Once in awhile, if you’re lucky, you see a film that resonates within you. It touches your soul with its visual poetry, leaving you spellbound and mesmerized for hours after the credits roll. For me, that film is Across The Universe.
It seemed destined to disappoint me, because from the moment I first heard about it, I’ve been in high anticipation mode. Every news clip, every trailer, every commercial heightened my excitement. Surely no movie could possibly live up to such expectations. So to be honest, I wouldn’t have been surprised if I’d hated it. Added to which, I walked into the theater in a Very Bad Mood. As so often happens when I make weekend plans, I got involved in a creative exercise that morning from which I was reluctant to walk away. Plus, Hilly had taken a bad fall the day before and couldn’t make it. Then I hit a traffic snarl on the way and got to the theater almost half an hour later than I’d originally planned. Juli had called twice to see where I was (see why I hate cell phones?), and I arrived thinking this was so *not* how I wanted to spend one of my precious weekend days. I keep to a schedule all week; I want freedom on the weekend, you know?
So as we joined the rest of our group, I was fully expecting the movie to be an irritatingly silly and predictable love story peppered with painful butcherings of some of the greatest songs ever written. I will say that my mood was somewhat smoothed by the previews for August Rush, which has now gone from never-heard-of-it to must-see status. And then … and then … Across The Universe began.
It began with a beautiful boy on a beautiful beach singing a beautiful Beatles song. And the first threads of the web were cast. For the next two hours I sat utterly enthralled as a cinematic masterpiece of unexpected brilliance unfolded before me. At times I leaned forward in my seat, enchanted by the sweetness. At times I fell back, blown away by the perfect coalescence of subject, music, cinematography and editing. Over and over, I was impressed with the unique contexts in which those so-very-familiar songs were placed (the bouncy “I Wanna Hold Your Hand” becomes a torchy lesbian love ballad, scary Uncle Sams growling “I Want You” reach out of recruitment posters to terrify near-naked draftees). More than mere eye/ear candy, Across The Universe is a feast for the soul.
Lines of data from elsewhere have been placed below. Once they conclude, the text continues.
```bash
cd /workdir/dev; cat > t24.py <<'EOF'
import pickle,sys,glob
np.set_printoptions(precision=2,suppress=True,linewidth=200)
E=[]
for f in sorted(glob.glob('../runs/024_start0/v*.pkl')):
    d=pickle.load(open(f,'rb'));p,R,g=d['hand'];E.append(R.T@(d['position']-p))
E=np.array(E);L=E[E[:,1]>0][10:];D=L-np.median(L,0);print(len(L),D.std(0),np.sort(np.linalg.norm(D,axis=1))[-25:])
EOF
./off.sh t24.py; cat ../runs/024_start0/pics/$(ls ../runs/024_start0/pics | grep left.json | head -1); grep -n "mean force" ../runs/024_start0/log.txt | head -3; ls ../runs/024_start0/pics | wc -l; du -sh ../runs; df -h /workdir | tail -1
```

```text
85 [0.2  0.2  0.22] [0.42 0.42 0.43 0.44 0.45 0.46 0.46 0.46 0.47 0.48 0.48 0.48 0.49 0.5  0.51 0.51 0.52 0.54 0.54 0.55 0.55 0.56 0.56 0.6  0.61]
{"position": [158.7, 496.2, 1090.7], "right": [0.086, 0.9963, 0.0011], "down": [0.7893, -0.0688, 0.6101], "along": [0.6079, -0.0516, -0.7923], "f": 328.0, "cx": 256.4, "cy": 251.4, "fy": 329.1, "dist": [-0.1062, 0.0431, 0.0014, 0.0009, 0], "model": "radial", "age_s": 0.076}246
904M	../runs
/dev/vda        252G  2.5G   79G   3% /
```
A few caveats: I lived these times. I appreciated small touches in the film that viewers who weren’t up-close-and-personal with the era won’t even notice. I related to the characters in a way younger moviegoers can’t. Plus, I’ve been a diehard Beatles fan since 1964 ? I know every note and every word of every Beatles song ever released (and some that weren’t). Let me tell you, this movie is permeated with Beatlemania. It isn’t just the songs and the characters’ names. There are inside jokes here, there and everywhere. And yes, the basic plot is predictable and the main characters stereotypical. The “star-crossed lovers, love conquers all” storyline is as old as mankind, but I seriously doubt many people will be going to see Across The Universe expecting a riveting plot.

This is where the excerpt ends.